In Stadtgeschichte stellte der Kursleiter vor allem die Pest, die Kultur und Sittengeschichte in Amberg heraus. In diesem Zusammenhang wurden auch Foltermethoden und Maßnahmen zur Diagnostizierung der Pest erklärt, die die Schülerinnen mit regem Interesse verfolgten.
Zu guter Letzt der Kurs "Wege": Besondere Betonung fand hier die Stellung Ambergs im Bezug auf die Winterkönigausstellung. In Gruppenarbeit erstellten die Elfklässlerinnen Schaubilder zur Stellung, Gesellschaft und Wirtschaft Ambergs im Mittelalter.
Die Möglichkeit, eigene Interessen bei der Kurswahl einzubringen, und der gesamte Rahmen des Projekttags kamen bei den Schülerinnen sehr gut an.
Der Höhepunkt war allerdings das im letzten Teil des Projekttags aufgeführte Menuett (S. Ringeisen), das vor allem die männlichen Zuschauer so sehr begeisterte, dass die Tänzerinnen noch einmal aus der Umkleide zur Zugabe geholt werden mussten. Danach wurde das Buffet eröffnet, das von echten Winterkönigbrezen über selbst gebackenen Barockkuchen, Friedrichsschnittchen und original 30-jähriger Kriegsnachspeise keine Wünsche offen ließ.

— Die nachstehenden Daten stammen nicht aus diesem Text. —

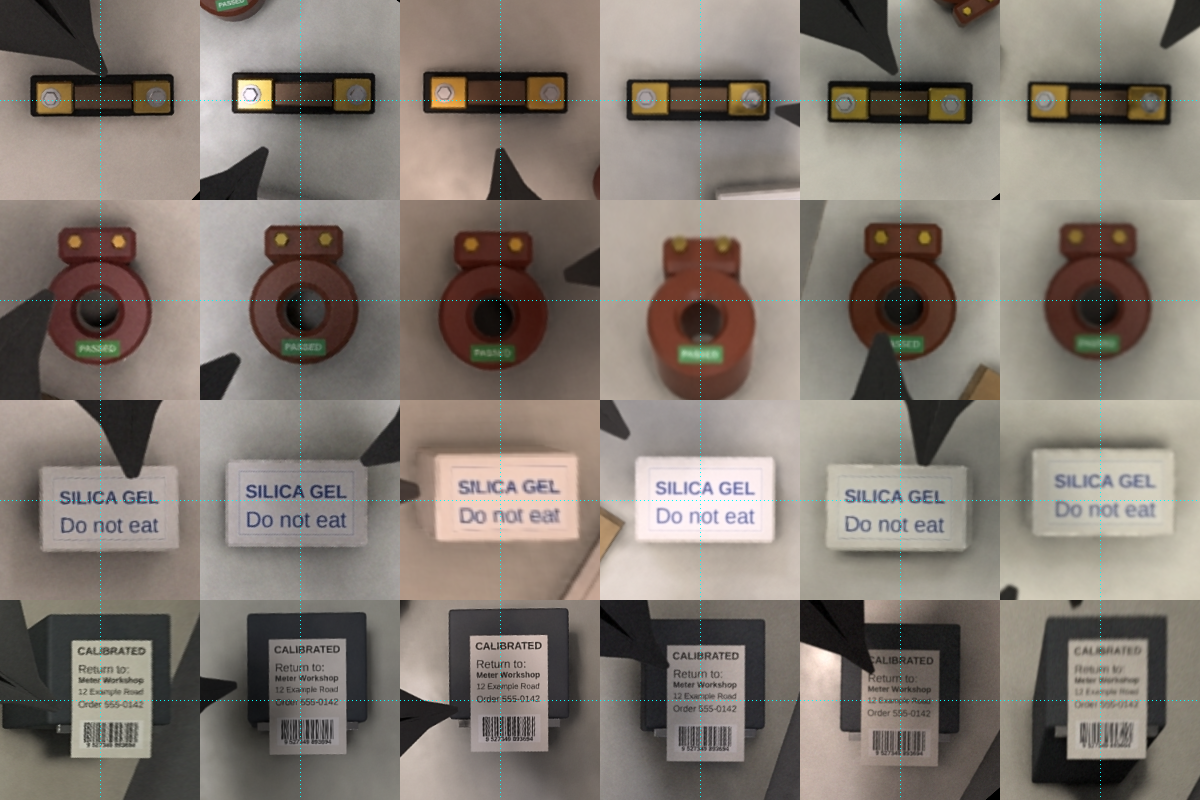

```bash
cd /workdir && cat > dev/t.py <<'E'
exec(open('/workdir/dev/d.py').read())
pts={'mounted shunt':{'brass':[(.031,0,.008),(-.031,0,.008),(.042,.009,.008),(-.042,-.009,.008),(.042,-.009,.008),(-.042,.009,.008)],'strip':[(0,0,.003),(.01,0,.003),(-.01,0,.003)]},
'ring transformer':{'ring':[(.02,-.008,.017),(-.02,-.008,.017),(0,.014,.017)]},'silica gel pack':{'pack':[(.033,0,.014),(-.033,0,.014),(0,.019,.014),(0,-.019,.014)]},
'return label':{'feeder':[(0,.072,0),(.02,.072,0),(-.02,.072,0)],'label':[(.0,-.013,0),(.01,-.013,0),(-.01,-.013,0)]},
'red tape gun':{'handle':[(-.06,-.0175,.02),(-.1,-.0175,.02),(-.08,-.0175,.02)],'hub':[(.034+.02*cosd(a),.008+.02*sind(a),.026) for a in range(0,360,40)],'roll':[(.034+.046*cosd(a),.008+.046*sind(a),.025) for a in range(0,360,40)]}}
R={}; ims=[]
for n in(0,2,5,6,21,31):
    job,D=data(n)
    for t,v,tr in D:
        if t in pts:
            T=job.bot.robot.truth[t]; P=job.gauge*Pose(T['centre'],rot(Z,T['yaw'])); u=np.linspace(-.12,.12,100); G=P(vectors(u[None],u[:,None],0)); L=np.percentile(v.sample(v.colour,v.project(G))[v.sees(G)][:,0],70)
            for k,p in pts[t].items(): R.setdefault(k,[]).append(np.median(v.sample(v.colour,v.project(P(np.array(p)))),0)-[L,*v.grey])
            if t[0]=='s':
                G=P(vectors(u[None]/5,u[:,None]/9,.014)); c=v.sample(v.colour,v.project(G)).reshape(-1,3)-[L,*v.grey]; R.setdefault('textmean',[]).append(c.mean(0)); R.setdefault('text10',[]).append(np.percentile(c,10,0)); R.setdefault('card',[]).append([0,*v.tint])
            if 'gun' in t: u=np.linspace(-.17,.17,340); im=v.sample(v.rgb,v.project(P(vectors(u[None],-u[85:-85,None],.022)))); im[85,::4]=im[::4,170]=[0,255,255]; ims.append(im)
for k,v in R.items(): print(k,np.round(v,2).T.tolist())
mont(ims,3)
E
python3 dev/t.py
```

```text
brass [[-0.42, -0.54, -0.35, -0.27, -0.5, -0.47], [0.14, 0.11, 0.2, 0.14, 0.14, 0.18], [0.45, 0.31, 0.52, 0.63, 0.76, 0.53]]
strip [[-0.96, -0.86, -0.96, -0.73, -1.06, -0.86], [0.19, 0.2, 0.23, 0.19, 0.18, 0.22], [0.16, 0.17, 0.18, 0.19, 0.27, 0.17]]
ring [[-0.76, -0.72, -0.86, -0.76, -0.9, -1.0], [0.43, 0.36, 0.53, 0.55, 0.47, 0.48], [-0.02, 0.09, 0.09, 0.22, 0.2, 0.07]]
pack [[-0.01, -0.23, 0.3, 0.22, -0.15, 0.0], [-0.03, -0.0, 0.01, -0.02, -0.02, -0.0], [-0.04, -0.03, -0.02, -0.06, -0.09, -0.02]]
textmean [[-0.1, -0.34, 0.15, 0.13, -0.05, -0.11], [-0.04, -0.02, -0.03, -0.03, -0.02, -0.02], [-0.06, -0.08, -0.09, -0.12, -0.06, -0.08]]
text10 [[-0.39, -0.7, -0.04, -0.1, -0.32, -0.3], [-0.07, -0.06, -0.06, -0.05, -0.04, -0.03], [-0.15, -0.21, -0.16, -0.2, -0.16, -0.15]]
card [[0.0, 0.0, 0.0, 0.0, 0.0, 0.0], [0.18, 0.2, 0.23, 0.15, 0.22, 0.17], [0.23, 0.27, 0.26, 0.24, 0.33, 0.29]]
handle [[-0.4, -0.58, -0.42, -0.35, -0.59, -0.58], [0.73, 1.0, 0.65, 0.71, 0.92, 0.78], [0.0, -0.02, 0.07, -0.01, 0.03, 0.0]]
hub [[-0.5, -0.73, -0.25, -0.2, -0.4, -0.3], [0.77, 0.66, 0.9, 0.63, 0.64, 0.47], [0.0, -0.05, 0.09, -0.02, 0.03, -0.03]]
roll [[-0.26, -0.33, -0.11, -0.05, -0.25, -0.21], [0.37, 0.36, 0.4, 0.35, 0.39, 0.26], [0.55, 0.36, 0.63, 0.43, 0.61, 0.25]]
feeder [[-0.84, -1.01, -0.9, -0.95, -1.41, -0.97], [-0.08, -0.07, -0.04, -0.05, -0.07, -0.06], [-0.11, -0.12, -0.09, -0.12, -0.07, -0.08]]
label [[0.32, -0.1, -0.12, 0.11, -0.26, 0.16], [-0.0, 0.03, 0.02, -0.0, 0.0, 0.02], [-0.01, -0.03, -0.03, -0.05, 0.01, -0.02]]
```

Dazu präsentierte das Aktionsteam - Anna, Ann-Kathrin (G 11c), Susi und Caro (G 11b) - den während des gesamten Studientags gedrehten Film.
Die Reaktionen waren ausnahmslos positiv. Gelobt wurden besonders die gelungene Organisation und die Möglichkeit, seine Interessenschwerpunkte selbst wählen zu können. Das Interesse war überraschend groß, da in der Jahrgangsstufe 11 kein Geschichtsunterricht erteilt wird.
Das Aktionsteam war begeistert von der Arbeit mit der Kamera und es befürwortet genau wie alle befragten Schülerinnen und Lehrer, dass der Unterricht durch solche spannenden und abwechslungsreichen Projekte aufgelockert wird.